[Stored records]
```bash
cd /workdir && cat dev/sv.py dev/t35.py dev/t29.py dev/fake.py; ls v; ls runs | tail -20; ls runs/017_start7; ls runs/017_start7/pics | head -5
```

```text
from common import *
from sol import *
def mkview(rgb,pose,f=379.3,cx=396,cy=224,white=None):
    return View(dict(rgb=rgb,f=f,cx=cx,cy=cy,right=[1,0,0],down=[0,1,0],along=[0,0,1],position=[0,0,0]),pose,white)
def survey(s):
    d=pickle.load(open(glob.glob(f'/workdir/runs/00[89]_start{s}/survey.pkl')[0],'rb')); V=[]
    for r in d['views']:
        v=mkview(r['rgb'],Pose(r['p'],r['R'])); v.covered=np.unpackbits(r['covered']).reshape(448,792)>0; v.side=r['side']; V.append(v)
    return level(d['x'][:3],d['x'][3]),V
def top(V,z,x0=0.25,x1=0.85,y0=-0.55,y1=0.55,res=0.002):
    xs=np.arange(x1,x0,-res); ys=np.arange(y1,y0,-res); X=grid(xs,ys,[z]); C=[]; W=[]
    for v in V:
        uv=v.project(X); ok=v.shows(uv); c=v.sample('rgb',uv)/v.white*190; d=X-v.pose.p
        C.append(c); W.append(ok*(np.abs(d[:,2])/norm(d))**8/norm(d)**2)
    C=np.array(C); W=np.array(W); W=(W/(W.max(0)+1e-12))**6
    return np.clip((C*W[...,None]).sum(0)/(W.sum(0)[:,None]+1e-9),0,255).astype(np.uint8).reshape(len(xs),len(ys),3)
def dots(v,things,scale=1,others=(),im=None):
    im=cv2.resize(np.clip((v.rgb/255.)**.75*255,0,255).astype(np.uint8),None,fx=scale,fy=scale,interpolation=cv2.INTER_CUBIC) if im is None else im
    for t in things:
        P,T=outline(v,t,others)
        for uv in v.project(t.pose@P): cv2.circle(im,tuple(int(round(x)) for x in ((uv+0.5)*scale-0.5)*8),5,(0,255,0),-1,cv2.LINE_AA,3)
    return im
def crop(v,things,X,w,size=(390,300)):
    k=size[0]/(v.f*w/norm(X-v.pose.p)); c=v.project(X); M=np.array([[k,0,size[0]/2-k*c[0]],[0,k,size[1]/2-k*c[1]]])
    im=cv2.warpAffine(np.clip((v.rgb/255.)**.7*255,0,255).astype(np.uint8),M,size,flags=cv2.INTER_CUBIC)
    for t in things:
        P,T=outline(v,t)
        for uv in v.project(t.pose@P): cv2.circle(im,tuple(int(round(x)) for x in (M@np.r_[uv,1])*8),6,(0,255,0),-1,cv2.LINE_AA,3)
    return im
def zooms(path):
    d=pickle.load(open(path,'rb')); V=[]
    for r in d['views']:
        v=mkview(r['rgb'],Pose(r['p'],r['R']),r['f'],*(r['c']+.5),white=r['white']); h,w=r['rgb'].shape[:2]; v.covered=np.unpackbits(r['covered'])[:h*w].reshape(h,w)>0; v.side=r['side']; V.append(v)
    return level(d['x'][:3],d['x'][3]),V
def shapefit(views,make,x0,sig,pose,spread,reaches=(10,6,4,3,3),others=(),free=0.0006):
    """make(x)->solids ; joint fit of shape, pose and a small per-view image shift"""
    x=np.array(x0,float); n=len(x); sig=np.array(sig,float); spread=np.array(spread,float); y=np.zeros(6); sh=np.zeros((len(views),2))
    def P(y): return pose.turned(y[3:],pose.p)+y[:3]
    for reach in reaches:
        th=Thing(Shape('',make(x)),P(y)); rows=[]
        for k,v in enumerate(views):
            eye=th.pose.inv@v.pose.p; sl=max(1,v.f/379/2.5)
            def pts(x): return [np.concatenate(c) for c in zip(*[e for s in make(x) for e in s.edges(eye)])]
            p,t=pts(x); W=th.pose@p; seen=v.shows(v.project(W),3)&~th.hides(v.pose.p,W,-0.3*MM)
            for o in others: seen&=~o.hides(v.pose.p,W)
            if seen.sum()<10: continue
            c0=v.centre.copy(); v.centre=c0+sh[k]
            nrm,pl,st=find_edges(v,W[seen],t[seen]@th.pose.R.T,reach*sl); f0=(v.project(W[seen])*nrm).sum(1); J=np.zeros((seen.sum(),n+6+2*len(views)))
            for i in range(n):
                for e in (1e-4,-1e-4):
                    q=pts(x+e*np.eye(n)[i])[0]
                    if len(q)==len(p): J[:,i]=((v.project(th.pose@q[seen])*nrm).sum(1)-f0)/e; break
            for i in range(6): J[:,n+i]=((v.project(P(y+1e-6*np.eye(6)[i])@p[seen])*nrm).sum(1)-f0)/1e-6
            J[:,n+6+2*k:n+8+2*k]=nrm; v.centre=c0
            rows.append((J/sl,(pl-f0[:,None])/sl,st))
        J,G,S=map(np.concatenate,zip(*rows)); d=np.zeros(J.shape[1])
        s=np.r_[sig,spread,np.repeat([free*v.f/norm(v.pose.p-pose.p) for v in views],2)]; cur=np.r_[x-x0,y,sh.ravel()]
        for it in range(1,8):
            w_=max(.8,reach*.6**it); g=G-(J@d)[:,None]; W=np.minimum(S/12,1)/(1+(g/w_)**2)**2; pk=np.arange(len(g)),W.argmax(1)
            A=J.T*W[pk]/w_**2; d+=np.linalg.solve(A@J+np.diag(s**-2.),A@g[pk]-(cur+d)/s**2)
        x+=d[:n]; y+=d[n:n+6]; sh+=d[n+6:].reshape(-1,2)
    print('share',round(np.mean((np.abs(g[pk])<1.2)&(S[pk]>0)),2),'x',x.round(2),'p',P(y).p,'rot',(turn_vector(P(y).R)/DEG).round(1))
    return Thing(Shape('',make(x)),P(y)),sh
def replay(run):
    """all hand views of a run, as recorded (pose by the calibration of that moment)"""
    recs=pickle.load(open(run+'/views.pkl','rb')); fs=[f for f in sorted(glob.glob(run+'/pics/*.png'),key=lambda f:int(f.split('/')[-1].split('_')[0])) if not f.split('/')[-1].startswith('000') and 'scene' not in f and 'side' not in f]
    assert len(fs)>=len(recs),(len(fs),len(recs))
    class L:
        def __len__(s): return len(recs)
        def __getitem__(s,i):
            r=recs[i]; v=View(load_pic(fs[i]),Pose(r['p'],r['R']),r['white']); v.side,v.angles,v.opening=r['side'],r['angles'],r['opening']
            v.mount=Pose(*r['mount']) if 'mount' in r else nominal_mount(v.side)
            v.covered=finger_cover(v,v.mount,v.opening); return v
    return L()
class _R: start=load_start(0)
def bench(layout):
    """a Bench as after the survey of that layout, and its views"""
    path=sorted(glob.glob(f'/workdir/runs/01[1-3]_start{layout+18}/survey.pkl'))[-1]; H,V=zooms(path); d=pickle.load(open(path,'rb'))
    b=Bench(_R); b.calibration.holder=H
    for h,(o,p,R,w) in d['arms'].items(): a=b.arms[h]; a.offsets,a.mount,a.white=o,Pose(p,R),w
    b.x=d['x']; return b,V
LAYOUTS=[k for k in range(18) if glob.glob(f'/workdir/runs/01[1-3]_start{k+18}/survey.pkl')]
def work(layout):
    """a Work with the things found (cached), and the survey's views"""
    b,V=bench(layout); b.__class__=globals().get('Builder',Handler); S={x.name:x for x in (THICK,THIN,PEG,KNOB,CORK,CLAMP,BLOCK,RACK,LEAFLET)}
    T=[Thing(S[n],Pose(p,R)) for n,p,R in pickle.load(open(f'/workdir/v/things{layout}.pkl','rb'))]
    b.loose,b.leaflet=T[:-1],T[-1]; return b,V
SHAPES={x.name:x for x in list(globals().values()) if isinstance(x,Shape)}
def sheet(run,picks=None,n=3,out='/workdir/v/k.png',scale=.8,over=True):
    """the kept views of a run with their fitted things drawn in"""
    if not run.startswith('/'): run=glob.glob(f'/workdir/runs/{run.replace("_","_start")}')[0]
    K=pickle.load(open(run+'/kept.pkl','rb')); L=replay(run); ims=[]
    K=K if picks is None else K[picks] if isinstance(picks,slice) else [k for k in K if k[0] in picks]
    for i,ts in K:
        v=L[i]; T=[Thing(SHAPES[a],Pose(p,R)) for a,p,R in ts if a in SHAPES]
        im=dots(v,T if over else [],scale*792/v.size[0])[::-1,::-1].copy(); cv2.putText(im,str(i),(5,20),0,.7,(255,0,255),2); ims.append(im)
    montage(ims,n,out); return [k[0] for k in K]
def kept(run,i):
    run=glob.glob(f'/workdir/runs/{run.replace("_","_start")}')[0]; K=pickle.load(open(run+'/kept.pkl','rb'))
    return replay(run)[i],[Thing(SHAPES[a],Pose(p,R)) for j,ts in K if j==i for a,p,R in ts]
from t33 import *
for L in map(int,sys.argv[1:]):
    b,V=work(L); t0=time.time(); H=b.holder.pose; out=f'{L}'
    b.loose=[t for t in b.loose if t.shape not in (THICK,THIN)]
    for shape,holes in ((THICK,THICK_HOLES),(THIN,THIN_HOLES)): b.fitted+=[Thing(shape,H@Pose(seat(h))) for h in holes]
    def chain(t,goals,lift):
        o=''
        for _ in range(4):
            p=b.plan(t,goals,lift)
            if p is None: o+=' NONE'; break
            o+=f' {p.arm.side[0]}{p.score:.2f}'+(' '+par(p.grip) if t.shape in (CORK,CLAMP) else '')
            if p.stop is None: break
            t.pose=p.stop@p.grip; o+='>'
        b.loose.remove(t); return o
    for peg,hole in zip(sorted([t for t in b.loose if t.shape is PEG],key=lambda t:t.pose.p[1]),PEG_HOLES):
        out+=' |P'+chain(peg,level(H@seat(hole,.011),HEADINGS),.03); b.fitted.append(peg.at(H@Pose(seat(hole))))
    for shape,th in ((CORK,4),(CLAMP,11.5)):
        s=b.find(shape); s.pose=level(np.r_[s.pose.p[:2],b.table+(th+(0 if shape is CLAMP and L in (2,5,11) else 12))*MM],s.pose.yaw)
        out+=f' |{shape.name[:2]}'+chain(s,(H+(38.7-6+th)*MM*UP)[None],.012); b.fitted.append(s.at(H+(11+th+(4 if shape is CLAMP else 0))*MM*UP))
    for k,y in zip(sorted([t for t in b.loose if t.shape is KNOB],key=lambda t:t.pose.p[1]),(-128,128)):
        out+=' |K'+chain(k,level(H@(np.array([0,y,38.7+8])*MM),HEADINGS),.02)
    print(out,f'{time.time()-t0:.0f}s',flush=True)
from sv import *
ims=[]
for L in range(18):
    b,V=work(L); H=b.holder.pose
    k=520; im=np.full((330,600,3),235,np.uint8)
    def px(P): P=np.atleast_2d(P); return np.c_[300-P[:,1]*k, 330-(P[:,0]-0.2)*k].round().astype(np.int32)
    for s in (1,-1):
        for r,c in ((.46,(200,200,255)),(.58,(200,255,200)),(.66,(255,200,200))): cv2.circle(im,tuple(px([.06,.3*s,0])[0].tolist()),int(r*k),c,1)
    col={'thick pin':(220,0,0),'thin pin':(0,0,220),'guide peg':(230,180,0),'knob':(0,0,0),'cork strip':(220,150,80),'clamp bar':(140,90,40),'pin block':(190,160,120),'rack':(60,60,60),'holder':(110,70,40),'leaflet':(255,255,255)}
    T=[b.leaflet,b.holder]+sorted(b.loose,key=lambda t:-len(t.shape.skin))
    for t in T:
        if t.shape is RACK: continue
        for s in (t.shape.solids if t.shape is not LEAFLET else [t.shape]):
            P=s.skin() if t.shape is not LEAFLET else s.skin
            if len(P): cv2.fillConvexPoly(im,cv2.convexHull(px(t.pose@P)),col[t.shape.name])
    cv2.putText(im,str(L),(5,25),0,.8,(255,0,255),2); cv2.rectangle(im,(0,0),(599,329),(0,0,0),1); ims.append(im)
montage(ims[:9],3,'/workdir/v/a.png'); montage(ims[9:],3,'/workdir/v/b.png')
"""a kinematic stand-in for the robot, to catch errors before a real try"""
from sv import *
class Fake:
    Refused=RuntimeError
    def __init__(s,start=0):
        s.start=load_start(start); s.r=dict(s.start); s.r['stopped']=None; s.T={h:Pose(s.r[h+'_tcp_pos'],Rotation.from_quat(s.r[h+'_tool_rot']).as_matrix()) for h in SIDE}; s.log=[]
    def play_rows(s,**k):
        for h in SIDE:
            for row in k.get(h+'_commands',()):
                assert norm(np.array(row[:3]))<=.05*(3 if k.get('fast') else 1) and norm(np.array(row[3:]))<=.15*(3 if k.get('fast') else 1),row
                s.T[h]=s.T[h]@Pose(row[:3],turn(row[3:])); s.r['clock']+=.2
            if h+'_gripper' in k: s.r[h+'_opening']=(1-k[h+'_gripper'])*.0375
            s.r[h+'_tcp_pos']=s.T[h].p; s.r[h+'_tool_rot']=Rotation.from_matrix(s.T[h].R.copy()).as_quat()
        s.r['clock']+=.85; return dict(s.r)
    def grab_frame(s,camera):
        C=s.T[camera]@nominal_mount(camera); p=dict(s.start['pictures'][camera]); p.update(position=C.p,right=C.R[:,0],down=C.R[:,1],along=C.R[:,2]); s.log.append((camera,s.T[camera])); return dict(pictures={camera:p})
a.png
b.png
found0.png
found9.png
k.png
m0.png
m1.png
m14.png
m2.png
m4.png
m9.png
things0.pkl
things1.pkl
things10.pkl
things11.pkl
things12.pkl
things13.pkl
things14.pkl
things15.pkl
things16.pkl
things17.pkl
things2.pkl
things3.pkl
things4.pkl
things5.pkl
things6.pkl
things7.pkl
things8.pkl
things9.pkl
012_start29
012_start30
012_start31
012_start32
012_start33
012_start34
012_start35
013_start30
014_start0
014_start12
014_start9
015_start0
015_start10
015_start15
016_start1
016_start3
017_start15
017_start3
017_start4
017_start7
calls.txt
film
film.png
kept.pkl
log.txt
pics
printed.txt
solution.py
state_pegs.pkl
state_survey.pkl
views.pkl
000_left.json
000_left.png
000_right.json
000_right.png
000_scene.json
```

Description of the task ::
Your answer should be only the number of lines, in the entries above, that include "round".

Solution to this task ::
4